Arbeitgeberin ist hier eine Luftverkehrsgesellschaft. Bei ihr besteht eine Personalvertretung (PV Kabine), für deren Rechte das Betriebsverfassungsrecht gilt.

 

Die PV Kabine beschloss, zwei ihrer Mitglieder für eine Woche im August 2021 zur Schulung "Betriebsverfassungsrecht Teil 1“ in Potsdam zu entsenden. Die Mitglieder wohnen im Rheinland, konnten aber per Flugzeug der Arbeitgeberin auf nicht von Kunden gebuchten Plätzen reisen.

 

Arbeitgeberin weigert sich, die Kosten zu tragen

 

Es verblieben Übernachtungs- und Verpflegungskosten von rund 1.300 €, die die Arbeitgeberin nicht tragen wollte. Die beiden Mitglieder der PV Kabine hätten an einem kostengünstigeren Webinar mit identischem Schulungsinhalt teilnehmen können, hieß es. Außerdem hätte es im näheren Einzugsgebiet kostengünstigere Präsenzseminare gegeben.

 

PV Kabine musste sich nicht auf ein Webinar verweisen lassen

 

Die PV Kabine hingegen wollte sich nicht auf ein Webinar verweisen lassen. Das musste sie auch nicht, entschied das Landesarbeitsgericht Düsseldorf (LAG).

 

Arbeitgeber haben die Kosten zu tragen, die anlässlich der Teilnahme eines Betriebsratsmitglieds an einer Schulungsveranstaltung nach § 37 Abs. 6 BetrVG entstanden sind. Voraussetzung ist, dass das bei der Schulung vermittelte Wissen für die Betriebsratsarbeit erforderlich ist. Das LAG bejahte hier die Erforderlichkeit.

 

PV Kabine hat bei der Seminarauswahl einen Spielraum, um die Qualität zu bewerten

 

Bei der Prüfung der Erforderlichkeit habe die Personalvertretung zwar die betriebliche Situation und die mit dem Besuch der Schulung verbundenen finanziellen Belastungen der Arbeitgeberin zu berücksichtigen. Allerdings sei ihr bei der Seminarauswahl ein Beurteilungsspielraum zuzugestehen, so das LAG.

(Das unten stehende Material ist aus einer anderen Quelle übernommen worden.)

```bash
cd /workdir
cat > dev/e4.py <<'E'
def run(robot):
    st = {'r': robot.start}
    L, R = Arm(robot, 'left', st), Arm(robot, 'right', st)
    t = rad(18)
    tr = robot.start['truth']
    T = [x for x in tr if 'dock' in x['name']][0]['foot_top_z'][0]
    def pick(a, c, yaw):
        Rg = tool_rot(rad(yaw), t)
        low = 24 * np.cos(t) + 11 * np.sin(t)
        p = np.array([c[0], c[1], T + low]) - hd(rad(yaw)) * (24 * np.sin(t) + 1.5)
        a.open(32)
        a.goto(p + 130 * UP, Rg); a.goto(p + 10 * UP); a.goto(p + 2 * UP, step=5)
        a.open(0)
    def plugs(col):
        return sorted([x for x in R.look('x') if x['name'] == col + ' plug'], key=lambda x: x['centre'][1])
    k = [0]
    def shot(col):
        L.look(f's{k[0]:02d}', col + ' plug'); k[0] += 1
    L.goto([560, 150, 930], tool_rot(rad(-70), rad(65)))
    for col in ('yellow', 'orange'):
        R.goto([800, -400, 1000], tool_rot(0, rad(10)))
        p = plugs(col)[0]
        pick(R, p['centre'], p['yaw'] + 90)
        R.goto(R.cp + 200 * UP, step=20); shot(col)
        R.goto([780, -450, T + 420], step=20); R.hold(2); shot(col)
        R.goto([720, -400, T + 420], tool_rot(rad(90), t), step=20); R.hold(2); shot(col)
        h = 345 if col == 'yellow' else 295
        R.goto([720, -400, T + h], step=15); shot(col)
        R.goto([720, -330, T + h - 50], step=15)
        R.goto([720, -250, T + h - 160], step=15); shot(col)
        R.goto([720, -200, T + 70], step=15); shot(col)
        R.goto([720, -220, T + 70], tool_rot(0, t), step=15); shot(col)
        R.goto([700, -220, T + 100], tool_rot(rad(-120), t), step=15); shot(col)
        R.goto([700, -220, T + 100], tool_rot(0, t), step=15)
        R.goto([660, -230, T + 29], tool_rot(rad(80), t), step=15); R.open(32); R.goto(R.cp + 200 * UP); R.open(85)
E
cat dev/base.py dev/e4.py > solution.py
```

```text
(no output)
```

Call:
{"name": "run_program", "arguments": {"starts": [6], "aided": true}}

Nur, wenn mehrere gleichzeitig angebotene Veranstaltungen nach Ansicht der PV Kabine innerhalb dieses Beurteilungsspielraums als qualitativ gleichwertig anzusehen seien, komme es in Betracht, die Kostentragungspflicht der Arbeitgeberin auf die Kosten des preiswerteren Seminars zu beschränken.

 

Inhaltgleiches Webinar mit einer Präsenzveranstaltung qualitativ vergleichbar?

 

Die PV Kabine war der Meinung, dass der Lerneffekt im Rahmen einer Präsenzveranstaltung deutlich höher ist als bei einem Webinar. Diese Einschätzung sei nicht zu beanstanden, sagt das LAG und halte sich im Rahmen des Beurteilungsspielraums, der der Personalvertretung zustehe.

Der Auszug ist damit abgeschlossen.